NARAS has done some excellent things in their programs to help artists both in business and in the much needed health care issues that plague our industry. On the grassroots level, there are those with websites who are trying to service artist’s needs without charging an arm and a leg, Tonos, to name one, Muse’s Muse, and the others that I list on my website under “Cool Resources.” Those are my heroes.
[Sounni de Fontenay] So where can we expect Moses Avalon to be in the next few years? What issues will you be tackling on? What entrenched interests will you be battling?

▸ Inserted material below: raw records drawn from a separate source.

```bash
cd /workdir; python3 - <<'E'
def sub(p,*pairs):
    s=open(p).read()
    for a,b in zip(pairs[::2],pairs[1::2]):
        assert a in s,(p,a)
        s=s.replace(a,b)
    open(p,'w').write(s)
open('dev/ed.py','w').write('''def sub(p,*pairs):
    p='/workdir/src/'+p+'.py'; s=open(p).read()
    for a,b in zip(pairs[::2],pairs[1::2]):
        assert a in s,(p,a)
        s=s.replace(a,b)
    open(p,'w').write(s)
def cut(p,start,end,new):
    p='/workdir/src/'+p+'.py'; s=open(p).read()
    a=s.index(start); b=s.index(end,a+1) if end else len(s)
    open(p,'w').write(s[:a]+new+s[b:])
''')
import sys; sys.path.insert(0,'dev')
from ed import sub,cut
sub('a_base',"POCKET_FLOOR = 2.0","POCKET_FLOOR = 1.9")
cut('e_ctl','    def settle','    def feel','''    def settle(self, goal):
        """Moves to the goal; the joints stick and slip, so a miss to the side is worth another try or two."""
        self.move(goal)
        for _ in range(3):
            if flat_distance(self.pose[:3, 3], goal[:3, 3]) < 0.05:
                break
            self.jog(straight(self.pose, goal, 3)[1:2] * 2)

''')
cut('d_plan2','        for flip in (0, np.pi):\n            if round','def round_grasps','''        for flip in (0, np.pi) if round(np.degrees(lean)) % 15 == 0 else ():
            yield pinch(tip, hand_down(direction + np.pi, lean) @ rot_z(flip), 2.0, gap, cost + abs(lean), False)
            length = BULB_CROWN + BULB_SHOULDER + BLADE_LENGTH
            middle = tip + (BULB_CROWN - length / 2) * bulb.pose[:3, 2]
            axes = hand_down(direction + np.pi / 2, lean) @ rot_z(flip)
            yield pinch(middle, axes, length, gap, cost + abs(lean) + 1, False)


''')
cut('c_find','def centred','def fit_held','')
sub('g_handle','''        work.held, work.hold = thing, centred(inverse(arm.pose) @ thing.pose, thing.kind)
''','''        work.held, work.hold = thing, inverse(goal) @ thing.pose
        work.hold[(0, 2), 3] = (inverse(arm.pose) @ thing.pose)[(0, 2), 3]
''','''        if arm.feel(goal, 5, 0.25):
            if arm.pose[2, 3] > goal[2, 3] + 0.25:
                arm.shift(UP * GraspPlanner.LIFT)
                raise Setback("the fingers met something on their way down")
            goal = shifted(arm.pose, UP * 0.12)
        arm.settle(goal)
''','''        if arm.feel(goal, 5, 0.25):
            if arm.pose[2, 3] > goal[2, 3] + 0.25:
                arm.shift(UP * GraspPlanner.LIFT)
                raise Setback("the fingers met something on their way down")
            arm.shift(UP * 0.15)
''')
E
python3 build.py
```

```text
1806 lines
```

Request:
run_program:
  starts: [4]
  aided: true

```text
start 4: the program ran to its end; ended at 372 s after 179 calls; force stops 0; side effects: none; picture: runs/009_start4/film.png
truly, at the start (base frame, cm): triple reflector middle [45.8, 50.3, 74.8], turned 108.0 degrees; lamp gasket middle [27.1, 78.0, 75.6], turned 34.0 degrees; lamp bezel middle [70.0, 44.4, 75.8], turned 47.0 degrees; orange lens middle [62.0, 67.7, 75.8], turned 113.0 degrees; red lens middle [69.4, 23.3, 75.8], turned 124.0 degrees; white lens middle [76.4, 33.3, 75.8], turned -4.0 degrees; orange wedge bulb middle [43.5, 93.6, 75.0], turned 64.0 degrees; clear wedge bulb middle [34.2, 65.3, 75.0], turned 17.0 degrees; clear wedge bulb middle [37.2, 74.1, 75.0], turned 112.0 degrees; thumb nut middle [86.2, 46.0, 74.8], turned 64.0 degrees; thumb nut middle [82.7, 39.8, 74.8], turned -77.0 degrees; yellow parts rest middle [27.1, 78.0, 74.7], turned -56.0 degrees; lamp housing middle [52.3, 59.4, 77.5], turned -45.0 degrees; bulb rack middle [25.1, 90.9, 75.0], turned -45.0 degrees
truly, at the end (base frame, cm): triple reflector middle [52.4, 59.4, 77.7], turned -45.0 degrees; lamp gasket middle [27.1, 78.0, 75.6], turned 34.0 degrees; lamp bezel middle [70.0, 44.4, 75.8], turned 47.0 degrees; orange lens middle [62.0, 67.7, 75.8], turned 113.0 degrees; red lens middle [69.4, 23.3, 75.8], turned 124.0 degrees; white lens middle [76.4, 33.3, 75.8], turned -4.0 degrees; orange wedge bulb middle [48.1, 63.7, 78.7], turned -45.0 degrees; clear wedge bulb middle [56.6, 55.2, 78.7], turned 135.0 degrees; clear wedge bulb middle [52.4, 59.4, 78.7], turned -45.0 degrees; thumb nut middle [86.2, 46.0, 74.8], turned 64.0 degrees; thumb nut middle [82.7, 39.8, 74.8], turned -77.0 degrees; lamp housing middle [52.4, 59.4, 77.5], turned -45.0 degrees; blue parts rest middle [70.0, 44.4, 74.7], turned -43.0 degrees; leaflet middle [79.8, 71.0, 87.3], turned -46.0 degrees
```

[Moses Avalon] All-in-all, it’s a great time to be in the music business if you’re an newcomer. And since I help mostly newcomers, it’s a great time for me. Fortunately, the record industry provides me with endless fodder for content. LOL. Seriously, I’m seeing some of my goals come to fruition. These hearings on accounting practices and other things like that are the stuff that activists dreams are made of and tell me that my work for this lifetime is almost complete. I’ve been asked to help out with some fairly high profile situations lately; government stuff, major label mediation and creating some education programs for institutions. That seems to be the realm that I’m headed towards.
I’ll always have the consultation business for artists, but I’d like to expand and try to effect change on some higher levels as well. Right now, my company is working on alliances that will help get more royalties to artists that are signed and create health and benefit programs for all on the creative side of the business. Everyday I get to help someone get a step closer to their dream. And that’s a great job to have.